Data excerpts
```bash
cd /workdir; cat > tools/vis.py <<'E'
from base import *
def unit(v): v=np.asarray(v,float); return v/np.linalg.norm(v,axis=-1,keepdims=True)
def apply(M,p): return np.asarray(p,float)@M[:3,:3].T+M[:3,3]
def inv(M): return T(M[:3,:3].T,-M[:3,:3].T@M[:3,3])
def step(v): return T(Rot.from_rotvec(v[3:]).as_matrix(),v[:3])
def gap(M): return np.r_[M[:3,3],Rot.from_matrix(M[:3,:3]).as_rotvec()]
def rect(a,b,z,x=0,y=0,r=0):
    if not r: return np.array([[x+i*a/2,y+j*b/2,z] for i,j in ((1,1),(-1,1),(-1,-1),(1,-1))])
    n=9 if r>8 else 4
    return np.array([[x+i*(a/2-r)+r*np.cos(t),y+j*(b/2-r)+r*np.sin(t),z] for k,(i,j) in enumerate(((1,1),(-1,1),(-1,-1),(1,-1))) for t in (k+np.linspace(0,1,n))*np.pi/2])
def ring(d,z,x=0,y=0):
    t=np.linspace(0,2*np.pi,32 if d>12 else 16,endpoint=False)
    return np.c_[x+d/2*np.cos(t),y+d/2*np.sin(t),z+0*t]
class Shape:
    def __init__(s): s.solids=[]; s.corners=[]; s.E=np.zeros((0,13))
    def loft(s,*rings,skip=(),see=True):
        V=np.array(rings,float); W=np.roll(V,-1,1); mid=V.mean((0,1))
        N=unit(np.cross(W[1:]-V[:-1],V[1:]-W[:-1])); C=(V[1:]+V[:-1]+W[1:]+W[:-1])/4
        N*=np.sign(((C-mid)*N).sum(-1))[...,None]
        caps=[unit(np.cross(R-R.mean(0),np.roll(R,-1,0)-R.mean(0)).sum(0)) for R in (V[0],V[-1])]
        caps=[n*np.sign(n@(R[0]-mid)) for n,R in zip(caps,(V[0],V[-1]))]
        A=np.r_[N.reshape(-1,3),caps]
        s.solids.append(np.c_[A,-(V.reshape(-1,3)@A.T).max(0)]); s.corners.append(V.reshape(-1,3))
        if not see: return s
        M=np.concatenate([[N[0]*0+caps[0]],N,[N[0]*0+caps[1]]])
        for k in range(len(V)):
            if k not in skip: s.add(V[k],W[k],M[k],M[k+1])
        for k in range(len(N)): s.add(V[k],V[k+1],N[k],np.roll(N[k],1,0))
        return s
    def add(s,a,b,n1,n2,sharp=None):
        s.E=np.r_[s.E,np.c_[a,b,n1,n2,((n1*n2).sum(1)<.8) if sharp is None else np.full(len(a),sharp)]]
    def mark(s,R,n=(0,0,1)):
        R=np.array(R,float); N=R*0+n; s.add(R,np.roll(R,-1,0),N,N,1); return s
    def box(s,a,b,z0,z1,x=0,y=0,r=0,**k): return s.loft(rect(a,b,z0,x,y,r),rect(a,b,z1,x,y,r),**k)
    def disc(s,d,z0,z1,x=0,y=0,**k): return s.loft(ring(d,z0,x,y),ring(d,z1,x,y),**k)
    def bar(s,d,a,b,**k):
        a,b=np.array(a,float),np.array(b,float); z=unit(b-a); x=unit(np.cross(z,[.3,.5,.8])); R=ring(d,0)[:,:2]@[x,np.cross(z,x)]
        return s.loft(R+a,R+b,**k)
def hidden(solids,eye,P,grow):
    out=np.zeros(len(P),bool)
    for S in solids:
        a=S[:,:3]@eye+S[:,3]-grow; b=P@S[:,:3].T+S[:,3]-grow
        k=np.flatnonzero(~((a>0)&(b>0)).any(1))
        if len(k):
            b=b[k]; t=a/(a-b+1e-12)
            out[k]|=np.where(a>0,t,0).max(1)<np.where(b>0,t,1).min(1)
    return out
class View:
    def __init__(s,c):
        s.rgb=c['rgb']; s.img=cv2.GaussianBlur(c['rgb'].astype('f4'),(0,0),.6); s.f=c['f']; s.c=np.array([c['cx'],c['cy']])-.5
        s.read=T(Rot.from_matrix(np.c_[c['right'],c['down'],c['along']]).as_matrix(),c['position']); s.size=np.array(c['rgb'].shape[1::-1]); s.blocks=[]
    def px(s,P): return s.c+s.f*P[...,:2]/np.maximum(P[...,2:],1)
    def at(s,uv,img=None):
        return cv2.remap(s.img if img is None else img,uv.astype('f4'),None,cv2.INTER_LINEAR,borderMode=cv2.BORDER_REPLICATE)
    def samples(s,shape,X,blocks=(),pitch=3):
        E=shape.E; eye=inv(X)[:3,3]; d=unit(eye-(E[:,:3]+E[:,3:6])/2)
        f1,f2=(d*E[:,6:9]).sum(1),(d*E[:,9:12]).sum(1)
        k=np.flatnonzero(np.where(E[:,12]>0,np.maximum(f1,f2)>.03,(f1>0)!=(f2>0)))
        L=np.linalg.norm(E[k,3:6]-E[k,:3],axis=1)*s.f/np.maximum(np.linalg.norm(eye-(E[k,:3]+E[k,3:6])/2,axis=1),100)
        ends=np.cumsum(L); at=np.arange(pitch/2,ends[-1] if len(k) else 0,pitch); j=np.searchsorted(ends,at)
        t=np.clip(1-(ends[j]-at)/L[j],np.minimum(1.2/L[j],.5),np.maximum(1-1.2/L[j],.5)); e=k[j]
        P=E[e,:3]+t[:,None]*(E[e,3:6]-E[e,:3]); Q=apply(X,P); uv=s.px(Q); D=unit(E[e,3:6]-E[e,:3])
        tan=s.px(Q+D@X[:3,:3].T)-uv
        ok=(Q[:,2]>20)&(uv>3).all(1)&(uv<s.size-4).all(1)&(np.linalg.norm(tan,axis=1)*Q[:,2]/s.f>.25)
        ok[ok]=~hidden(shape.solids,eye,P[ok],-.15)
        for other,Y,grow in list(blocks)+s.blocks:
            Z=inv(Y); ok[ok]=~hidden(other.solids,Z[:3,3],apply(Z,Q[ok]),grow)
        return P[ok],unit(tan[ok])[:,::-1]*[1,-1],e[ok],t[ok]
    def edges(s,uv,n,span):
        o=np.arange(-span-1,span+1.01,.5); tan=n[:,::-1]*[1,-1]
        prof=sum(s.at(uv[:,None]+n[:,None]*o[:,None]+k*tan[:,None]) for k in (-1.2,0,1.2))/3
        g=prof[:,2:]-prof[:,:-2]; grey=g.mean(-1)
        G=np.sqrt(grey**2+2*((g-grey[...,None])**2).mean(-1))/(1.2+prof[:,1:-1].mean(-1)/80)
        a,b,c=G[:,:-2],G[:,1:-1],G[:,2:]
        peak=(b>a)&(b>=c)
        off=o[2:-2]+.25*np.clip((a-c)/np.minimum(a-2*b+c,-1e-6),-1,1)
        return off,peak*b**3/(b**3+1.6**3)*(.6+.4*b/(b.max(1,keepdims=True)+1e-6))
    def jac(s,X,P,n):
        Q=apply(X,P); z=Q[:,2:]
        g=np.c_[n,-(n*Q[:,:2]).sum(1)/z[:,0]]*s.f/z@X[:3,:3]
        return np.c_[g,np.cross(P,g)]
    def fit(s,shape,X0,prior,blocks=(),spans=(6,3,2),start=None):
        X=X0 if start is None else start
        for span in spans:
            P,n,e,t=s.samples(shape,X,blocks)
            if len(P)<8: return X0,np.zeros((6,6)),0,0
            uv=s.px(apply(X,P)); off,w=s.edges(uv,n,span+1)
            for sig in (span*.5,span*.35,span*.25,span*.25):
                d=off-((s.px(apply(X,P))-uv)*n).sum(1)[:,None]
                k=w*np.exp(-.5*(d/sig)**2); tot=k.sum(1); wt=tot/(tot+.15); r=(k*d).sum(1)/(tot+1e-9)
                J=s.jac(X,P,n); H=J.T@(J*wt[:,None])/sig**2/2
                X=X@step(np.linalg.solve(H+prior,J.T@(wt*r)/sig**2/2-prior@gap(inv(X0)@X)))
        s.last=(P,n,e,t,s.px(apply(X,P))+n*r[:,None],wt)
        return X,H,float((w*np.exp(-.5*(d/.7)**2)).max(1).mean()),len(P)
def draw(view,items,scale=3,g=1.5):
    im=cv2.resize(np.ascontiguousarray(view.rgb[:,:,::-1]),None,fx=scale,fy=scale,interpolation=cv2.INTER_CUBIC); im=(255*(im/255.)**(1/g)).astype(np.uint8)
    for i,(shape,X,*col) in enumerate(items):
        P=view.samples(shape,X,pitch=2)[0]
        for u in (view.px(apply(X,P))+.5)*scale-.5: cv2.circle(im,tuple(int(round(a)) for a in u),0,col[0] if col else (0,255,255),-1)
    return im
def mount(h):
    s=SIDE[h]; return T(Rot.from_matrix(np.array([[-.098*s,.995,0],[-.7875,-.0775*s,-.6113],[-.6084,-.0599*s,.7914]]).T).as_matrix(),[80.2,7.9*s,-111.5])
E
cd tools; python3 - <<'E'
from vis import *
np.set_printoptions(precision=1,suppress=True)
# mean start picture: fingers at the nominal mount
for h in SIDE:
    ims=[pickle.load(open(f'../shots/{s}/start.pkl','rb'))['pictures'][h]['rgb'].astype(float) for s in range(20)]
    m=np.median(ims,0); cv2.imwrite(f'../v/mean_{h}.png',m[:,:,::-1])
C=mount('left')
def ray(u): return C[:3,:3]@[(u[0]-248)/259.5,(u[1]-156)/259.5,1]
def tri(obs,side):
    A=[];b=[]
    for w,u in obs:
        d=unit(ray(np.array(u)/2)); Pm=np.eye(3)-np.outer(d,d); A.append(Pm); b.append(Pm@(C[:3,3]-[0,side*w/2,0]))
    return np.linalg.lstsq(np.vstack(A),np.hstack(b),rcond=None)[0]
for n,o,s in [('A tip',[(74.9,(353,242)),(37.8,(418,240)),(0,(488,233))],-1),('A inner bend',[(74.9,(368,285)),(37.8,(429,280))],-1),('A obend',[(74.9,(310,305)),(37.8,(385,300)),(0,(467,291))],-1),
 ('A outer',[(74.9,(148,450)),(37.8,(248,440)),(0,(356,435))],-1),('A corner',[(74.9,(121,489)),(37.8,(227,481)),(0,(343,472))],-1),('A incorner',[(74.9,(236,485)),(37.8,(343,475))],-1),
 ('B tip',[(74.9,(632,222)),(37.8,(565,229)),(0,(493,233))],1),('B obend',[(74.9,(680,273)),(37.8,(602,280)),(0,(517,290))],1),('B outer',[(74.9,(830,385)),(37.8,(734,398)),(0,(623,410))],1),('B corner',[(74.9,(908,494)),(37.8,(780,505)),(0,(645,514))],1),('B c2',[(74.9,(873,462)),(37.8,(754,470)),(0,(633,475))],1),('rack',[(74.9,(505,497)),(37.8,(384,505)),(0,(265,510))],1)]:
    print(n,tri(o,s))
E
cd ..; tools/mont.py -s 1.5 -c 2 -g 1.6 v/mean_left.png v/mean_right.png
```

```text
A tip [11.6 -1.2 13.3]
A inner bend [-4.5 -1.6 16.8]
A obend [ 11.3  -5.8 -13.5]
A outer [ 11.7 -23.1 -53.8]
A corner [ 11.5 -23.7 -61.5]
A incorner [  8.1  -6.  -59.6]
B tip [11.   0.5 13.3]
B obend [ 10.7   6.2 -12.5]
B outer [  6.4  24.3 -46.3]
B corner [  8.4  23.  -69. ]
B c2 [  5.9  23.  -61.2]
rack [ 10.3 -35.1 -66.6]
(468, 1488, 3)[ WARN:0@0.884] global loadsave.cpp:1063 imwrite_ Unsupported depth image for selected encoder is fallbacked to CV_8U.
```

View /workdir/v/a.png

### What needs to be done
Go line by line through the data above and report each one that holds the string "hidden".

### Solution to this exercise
def hidden(solids,eye,P,grow):
        ok[ok]=~hidden(shape.solids,eye,P[ok],-.15)
            Z=inv(Y); ok[ok]=~hidden(other.solids,Z[:3,3],apply(Z,Q[ok]),grow)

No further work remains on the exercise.